Wednesday, September 26, 2012


I was recently asked a question about roux, so I thought I would answer it here.
Roux-thickened Chowder

Roux is a mixture of cooked flour and butter or oil that is classically used as a thickening agent in soups and sauces. Many contemporary recipes forgo the use of roux and instead use the Singer Method (pronounced "sawn-jay"), which is basically cooking aromatics in fat, then sprinkling with flour before adding liquid to make a soup or sauce. This method is quick and can work well if you are following a well-tested recipe with very exact measurements, but we're not always that lucky! Understanding as well as knowing how to make and use roux is an important skill for any avid cook.

Classically, roux is composed of 60% flour and 40% oil or butter BY WEIGHT. I have in a pinch, however, used equal parts flour and butter with decent results.
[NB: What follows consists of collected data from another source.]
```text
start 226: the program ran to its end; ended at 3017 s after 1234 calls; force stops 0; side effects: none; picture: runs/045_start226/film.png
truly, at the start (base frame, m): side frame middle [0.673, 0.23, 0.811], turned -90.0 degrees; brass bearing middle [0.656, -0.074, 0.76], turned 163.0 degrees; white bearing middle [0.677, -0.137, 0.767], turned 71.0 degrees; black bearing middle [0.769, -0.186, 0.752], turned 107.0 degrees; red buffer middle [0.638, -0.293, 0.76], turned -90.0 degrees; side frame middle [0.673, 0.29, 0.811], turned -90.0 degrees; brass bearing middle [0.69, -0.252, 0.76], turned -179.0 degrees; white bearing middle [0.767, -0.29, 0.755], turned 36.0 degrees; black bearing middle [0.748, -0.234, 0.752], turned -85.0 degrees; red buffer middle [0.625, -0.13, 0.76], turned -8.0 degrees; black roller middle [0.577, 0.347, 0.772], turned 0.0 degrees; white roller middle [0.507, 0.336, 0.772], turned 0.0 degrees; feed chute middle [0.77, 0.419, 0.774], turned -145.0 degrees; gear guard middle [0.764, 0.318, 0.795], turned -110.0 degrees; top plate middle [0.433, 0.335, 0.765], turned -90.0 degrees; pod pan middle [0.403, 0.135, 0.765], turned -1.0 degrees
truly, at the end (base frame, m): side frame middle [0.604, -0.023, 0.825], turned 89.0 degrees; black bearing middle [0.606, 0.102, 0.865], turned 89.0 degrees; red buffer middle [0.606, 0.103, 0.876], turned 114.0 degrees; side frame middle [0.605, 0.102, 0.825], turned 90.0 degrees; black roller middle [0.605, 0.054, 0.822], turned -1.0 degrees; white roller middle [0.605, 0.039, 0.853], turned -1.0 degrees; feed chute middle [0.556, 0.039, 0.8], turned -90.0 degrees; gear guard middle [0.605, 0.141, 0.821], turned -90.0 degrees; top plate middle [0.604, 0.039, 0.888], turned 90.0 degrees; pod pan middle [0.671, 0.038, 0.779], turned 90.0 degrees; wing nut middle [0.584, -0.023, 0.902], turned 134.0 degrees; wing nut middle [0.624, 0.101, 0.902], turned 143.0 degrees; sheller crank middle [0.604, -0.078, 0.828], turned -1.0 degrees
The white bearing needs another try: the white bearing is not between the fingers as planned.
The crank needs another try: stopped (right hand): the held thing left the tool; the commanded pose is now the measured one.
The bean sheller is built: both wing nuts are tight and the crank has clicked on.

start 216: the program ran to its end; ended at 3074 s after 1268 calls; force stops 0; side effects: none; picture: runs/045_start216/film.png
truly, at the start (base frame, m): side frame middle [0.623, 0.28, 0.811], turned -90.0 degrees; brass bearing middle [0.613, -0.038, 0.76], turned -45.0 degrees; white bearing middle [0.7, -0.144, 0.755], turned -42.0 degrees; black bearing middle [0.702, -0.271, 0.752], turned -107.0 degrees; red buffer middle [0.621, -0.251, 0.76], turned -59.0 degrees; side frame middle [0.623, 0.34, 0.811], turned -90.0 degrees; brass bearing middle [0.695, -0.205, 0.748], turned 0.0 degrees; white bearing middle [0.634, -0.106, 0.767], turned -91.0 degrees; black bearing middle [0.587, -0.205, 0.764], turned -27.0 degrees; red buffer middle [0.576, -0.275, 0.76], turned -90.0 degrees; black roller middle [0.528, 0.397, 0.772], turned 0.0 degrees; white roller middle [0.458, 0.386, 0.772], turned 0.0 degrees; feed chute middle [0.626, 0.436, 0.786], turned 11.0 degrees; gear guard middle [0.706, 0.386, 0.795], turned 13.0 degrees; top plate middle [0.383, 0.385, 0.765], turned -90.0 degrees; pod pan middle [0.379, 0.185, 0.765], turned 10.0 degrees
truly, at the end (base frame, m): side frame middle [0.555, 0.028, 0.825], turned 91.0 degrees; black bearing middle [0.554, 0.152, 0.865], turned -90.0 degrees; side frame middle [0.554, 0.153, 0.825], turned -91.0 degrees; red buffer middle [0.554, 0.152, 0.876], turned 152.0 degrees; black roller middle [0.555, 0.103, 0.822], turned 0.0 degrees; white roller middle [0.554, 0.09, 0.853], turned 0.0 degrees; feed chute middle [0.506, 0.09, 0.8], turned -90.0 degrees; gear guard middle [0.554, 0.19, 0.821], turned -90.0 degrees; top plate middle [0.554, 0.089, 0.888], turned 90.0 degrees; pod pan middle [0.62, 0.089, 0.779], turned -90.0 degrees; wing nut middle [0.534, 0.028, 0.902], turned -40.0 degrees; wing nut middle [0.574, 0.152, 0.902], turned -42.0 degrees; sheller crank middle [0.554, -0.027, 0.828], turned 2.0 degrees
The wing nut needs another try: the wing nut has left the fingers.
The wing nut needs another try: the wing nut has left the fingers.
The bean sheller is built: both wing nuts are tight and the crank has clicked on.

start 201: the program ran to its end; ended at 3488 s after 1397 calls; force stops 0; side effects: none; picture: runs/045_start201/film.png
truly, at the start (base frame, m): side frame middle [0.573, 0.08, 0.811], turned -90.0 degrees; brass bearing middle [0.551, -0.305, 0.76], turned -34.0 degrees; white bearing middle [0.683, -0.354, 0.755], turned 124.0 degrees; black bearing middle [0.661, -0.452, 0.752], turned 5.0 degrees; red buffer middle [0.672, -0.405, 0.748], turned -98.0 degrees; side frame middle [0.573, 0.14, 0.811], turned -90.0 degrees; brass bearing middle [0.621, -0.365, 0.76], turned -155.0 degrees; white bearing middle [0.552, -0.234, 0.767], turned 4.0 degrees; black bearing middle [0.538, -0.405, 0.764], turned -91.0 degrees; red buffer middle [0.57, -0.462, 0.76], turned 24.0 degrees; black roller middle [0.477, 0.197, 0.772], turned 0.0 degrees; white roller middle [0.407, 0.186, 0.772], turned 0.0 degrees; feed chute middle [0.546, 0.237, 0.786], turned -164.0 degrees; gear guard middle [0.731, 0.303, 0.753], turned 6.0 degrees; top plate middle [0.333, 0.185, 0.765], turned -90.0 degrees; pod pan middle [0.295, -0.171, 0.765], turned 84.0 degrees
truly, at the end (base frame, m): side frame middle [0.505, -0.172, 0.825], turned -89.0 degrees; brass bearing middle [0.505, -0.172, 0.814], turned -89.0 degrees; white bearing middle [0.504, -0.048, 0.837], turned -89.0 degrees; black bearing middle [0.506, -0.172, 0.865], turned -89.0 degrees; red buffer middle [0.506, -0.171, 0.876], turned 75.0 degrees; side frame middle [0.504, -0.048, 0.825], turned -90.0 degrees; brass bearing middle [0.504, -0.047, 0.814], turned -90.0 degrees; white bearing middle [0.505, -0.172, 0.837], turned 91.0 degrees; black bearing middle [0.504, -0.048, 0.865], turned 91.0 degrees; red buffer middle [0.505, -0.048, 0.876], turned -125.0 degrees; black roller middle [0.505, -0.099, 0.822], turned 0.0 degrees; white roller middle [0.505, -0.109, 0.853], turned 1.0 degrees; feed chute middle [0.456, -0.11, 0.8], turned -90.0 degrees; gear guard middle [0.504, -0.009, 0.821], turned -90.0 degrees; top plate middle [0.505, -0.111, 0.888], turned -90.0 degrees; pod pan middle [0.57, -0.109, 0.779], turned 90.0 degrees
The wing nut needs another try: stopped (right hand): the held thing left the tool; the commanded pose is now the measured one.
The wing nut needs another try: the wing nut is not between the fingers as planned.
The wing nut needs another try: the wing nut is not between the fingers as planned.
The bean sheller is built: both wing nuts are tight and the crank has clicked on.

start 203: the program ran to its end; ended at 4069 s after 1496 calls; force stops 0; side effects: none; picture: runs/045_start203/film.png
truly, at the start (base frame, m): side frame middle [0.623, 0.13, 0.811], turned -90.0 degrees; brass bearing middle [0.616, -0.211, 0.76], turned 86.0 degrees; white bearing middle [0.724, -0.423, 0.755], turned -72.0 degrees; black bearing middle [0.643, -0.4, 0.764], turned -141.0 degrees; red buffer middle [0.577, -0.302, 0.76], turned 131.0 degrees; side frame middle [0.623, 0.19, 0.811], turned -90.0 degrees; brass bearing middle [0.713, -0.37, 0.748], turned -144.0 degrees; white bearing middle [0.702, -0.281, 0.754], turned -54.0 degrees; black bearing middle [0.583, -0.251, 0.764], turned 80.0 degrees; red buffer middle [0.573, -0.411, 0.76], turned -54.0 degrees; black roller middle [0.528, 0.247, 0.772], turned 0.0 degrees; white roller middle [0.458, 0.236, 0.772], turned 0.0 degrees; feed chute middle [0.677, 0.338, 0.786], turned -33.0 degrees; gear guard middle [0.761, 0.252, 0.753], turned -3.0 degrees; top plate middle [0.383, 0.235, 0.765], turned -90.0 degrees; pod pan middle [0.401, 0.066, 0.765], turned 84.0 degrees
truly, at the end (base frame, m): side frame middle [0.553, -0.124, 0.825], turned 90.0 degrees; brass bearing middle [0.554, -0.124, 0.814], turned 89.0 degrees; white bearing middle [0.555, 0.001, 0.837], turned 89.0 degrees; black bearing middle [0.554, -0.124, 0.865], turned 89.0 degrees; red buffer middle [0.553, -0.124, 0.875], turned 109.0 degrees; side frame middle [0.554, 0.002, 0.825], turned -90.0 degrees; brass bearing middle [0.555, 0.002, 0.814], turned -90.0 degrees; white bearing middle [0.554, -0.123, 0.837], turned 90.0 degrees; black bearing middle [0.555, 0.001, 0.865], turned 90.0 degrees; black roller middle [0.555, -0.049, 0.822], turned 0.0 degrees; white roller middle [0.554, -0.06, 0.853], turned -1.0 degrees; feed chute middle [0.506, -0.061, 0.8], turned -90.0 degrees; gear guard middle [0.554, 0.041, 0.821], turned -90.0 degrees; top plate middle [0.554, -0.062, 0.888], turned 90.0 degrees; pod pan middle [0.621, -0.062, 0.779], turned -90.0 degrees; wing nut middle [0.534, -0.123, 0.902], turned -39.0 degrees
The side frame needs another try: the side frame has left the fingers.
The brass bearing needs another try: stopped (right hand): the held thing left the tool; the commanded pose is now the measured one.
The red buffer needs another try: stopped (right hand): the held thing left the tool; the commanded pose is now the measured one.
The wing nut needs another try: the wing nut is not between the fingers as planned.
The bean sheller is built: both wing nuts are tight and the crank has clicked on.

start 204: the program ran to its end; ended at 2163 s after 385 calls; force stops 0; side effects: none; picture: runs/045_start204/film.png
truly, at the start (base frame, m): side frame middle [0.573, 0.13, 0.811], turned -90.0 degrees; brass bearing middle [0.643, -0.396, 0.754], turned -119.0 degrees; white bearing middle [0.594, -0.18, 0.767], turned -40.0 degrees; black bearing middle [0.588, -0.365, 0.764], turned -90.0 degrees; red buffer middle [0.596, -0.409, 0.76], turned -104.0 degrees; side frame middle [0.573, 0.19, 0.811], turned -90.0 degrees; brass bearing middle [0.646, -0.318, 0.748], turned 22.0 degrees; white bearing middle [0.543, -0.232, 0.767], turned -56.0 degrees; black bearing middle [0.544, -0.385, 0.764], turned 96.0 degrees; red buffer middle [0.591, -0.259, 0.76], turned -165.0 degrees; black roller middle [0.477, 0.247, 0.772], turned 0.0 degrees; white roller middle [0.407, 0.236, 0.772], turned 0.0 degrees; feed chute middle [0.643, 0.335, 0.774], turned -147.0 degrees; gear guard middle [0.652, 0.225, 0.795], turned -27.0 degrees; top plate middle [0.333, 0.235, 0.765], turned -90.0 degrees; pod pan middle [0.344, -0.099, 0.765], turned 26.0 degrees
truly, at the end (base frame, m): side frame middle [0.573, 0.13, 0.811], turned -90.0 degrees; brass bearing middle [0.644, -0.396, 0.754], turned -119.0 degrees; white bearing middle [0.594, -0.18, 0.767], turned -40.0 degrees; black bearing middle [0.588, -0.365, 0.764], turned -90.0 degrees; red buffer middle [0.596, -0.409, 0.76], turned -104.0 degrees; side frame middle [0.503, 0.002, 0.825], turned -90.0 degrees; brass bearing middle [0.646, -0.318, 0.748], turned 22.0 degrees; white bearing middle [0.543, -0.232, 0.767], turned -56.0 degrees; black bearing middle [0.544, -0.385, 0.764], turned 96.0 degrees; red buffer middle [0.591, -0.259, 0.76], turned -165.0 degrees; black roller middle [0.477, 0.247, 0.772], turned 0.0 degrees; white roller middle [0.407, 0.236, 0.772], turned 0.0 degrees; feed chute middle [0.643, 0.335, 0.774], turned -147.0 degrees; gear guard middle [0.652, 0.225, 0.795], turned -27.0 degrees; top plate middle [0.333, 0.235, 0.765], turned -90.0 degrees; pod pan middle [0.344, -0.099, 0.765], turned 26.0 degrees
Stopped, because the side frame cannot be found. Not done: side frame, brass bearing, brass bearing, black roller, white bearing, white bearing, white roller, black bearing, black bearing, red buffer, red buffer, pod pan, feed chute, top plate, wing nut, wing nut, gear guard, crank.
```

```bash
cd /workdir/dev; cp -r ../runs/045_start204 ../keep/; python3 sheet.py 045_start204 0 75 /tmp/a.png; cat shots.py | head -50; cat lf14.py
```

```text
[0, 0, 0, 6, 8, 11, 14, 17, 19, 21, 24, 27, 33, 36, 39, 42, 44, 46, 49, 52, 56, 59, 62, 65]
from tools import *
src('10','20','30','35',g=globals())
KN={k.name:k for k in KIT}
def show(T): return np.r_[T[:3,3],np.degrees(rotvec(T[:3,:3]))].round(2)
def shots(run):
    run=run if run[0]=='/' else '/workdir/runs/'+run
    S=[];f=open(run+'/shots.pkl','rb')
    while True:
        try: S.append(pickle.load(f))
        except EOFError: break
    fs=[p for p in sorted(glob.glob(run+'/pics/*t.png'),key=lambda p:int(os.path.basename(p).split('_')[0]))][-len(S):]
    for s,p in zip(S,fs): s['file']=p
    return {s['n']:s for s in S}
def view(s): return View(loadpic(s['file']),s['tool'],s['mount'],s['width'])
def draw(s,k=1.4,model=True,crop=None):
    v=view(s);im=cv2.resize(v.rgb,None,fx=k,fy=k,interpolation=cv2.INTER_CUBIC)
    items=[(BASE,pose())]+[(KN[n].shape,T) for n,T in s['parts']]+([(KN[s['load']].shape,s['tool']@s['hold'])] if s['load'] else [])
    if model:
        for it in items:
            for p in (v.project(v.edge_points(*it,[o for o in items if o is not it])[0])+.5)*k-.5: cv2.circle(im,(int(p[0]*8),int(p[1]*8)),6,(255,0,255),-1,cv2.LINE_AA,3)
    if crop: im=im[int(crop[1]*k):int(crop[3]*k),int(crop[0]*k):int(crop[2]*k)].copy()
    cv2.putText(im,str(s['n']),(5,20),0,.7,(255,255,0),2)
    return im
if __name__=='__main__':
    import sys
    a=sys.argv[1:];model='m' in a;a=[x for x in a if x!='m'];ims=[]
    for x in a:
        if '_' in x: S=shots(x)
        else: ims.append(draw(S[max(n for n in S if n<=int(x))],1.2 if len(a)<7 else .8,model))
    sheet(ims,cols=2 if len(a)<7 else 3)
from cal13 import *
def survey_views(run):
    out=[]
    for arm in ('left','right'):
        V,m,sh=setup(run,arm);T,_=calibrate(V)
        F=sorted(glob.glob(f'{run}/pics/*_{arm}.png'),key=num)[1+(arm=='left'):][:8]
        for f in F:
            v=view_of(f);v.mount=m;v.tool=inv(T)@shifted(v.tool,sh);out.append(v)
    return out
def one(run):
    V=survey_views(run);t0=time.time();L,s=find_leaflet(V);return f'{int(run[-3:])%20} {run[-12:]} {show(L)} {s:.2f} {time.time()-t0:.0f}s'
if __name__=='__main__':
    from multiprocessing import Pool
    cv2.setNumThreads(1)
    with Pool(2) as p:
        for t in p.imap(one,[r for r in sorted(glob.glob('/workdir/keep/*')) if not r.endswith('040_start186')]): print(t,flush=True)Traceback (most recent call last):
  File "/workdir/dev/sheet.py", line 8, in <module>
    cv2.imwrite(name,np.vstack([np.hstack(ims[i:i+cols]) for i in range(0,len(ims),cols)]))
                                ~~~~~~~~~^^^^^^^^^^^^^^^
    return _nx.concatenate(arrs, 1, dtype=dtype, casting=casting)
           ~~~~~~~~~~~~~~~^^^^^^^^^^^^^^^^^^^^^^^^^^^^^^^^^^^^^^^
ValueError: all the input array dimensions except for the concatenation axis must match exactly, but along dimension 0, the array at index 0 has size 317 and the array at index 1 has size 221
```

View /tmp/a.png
Clarified butter (butter that has been melted very slowly so that the proteins and water separate from the fat and are then skimmed off) is preferred because of its flavor and lack of water, but oil or whole butter can also be used. Just melt your butter first then whisk your flour into it. I like to use a small sauté pan for this step.

Colors of Roux
Once your flour is whisked in, heat your sauté pan briefly over medium-low heat and stir. Your roux should be the consistency of wet sand. At this point, you have what's known as White Roux. If you continue cooking your roux, stirring often, until it achieves a light brown color and has a hint of a nutty aroma, you now have what's known as Pale or Blonde Roux. If you continue to cook your roux until it's much darker and has a strong nutty aroma (yum!) that is known as Brown/Dark Roux. You can also achieve this process in a 350°F oven. Doing it this way takes longer, but you will have more even results.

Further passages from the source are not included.